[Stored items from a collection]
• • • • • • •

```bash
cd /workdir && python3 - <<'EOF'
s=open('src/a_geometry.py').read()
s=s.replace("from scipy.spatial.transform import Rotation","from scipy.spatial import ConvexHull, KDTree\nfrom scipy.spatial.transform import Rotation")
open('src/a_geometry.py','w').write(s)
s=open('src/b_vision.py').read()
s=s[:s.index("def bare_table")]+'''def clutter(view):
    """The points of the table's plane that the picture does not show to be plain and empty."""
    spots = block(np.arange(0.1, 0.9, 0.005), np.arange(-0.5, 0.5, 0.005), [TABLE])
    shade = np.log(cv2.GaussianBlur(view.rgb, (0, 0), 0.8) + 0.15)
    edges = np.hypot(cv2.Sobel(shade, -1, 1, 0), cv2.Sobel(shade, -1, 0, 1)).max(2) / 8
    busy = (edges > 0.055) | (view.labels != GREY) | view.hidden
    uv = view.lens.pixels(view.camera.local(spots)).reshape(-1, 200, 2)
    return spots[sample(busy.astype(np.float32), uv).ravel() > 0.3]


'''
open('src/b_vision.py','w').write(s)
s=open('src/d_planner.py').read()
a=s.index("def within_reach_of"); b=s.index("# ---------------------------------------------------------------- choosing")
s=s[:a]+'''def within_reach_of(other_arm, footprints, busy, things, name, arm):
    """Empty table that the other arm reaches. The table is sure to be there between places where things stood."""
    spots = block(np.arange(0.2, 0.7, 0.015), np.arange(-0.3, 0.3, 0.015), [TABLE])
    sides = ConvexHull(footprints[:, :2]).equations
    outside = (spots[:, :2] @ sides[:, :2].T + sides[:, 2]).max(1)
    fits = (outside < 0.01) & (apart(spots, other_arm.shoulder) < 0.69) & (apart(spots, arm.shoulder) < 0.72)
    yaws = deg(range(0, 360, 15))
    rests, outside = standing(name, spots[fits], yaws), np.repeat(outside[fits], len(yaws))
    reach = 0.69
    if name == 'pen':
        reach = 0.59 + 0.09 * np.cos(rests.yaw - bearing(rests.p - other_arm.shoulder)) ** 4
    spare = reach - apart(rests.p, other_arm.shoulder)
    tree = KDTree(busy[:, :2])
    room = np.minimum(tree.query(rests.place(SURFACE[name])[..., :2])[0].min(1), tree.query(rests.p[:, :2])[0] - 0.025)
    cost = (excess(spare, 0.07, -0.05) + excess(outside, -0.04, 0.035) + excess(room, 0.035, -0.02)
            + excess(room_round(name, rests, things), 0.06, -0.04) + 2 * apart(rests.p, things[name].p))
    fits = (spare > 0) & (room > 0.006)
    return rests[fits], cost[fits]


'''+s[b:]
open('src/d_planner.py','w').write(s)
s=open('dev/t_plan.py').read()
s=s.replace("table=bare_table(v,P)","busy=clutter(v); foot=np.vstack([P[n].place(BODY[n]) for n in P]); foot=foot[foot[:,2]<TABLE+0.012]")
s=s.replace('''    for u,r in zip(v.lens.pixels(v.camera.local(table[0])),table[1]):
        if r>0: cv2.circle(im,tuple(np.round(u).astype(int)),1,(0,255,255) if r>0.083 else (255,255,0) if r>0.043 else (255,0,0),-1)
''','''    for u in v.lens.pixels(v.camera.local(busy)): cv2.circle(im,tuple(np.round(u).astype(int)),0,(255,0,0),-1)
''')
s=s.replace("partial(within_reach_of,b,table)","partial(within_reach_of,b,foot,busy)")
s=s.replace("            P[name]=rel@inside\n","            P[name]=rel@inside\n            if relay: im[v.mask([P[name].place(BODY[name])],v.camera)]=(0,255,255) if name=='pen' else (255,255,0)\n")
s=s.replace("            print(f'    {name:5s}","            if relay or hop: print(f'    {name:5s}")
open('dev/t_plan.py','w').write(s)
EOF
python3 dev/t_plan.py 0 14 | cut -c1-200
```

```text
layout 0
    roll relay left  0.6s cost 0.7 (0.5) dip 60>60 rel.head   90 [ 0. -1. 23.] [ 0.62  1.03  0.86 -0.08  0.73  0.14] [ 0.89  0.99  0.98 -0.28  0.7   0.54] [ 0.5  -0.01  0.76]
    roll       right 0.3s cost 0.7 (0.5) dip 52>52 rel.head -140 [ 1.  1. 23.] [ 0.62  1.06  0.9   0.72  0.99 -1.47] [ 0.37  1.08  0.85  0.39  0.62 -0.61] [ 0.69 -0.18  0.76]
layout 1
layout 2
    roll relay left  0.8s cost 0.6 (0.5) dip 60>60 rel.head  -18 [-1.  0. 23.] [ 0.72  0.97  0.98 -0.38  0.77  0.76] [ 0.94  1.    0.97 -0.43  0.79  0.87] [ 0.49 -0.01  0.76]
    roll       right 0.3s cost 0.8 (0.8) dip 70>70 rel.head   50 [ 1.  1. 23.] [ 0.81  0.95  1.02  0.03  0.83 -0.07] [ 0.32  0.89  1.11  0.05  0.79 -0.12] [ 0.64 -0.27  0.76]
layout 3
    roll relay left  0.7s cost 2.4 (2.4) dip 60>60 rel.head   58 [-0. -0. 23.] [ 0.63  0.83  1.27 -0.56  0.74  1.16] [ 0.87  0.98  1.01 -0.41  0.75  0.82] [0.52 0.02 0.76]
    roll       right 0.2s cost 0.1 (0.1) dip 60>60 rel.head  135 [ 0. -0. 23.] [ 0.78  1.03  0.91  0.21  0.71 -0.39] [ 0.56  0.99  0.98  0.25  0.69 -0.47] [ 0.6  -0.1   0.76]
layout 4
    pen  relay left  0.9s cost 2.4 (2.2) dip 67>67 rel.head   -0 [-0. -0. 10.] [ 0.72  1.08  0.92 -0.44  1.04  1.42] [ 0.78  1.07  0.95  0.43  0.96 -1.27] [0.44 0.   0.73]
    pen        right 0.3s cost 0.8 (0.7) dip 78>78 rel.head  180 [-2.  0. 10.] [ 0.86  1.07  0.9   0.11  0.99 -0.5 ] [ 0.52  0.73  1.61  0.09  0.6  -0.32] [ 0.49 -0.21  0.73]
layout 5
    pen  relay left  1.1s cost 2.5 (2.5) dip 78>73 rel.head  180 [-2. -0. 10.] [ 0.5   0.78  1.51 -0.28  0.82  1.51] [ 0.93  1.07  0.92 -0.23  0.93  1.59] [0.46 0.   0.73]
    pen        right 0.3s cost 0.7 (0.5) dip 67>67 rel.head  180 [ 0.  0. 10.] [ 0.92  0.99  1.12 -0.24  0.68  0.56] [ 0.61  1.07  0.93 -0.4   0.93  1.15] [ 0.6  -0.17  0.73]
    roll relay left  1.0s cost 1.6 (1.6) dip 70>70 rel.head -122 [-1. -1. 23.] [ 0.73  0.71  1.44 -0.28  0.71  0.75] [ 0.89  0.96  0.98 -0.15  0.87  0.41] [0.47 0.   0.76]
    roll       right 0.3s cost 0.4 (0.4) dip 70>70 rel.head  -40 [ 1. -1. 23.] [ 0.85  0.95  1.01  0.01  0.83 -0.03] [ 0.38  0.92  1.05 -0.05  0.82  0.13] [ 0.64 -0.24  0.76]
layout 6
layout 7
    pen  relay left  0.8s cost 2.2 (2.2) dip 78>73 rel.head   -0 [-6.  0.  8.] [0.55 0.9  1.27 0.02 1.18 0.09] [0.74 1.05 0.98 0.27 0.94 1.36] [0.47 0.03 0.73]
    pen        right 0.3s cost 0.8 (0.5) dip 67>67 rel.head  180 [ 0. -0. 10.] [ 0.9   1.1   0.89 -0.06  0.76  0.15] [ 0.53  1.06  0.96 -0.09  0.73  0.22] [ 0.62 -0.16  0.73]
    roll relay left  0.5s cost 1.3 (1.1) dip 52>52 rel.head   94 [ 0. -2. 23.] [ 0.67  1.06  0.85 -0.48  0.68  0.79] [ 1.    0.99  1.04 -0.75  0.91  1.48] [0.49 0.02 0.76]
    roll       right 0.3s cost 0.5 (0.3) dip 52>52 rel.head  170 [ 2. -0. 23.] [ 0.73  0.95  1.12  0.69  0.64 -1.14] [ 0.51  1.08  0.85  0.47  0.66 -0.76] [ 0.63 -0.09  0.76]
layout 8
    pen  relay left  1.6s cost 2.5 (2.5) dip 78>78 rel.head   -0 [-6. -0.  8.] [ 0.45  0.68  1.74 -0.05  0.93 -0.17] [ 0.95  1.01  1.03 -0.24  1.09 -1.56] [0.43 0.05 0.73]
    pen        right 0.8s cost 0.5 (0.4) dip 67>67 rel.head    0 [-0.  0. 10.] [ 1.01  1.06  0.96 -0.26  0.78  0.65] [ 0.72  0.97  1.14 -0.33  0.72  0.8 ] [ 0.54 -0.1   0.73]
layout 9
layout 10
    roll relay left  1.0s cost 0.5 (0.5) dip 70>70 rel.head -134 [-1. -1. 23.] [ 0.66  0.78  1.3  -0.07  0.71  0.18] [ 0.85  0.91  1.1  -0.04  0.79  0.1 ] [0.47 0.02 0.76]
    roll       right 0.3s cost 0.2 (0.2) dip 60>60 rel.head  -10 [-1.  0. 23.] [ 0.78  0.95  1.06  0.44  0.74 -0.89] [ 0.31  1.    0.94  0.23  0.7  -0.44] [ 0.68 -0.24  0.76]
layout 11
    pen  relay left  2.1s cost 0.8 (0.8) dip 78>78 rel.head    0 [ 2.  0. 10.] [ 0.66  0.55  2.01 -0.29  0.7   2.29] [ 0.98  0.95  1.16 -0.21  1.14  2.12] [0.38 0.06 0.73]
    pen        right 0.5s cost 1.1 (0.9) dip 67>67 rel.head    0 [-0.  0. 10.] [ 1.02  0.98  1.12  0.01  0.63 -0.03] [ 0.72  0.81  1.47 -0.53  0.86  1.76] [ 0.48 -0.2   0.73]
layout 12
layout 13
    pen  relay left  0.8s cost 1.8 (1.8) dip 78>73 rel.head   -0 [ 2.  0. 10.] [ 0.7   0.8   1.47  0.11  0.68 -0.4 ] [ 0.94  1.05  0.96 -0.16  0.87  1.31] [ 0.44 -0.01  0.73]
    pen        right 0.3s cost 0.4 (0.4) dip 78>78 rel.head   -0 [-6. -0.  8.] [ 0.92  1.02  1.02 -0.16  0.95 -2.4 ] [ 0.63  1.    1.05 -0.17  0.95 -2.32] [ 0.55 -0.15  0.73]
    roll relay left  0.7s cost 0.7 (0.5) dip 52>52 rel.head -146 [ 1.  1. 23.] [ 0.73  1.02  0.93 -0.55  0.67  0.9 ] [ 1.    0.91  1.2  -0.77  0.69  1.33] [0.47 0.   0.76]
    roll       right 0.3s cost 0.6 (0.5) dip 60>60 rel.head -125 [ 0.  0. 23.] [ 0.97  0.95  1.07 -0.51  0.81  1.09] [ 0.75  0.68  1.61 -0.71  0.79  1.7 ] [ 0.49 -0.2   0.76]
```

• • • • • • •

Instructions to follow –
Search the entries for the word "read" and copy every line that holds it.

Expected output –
s=open('src/a_geometry.py').read()
s=open('src/b_vision.py').read()
s=open('src/d_planner.py').read()
s=open('dev/t_plan.py').read()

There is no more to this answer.